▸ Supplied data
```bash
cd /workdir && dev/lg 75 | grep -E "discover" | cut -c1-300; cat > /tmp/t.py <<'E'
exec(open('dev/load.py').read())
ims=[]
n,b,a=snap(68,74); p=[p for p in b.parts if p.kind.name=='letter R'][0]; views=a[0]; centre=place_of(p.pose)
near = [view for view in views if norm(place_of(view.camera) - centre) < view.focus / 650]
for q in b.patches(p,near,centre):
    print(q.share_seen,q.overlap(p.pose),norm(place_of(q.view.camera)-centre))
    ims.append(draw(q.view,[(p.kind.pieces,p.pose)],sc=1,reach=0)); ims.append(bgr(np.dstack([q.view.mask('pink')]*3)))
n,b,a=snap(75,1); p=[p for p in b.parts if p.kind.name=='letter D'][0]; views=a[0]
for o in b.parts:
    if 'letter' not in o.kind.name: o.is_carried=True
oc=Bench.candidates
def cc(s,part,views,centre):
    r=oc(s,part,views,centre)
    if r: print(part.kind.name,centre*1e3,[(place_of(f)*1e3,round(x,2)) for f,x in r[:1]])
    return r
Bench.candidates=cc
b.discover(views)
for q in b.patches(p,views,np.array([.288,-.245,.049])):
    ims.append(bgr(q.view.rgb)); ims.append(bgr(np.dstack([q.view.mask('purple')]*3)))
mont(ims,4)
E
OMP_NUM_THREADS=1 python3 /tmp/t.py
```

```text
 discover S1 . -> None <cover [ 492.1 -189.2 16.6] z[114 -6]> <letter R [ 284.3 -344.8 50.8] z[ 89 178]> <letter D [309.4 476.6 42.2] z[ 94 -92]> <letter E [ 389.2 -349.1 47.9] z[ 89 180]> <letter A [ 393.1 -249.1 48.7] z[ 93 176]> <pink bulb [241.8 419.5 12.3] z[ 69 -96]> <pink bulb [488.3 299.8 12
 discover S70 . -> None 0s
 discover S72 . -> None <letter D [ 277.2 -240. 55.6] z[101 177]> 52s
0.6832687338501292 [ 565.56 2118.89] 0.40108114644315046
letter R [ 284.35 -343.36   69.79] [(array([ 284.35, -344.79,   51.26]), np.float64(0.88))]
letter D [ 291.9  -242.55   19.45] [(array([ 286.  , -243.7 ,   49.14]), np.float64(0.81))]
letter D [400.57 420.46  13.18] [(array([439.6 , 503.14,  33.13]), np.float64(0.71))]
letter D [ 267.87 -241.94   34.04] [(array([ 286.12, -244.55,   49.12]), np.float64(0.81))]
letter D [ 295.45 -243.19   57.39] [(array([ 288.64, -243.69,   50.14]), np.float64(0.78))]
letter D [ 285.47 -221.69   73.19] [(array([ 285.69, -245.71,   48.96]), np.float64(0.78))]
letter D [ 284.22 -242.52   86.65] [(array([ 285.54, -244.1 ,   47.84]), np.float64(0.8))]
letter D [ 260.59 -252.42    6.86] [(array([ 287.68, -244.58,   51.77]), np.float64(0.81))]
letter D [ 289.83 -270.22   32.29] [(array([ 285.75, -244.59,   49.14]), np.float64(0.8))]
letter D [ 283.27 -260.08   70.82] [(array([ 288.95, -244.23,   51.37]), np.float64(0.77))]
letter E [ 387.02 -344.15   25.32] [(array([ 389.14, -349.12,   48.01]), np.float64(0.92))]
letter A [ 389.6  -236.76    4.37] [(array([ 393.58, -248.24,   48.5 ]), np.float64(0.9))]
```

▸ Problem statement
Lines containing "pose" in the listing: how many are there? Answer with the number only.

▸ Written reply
3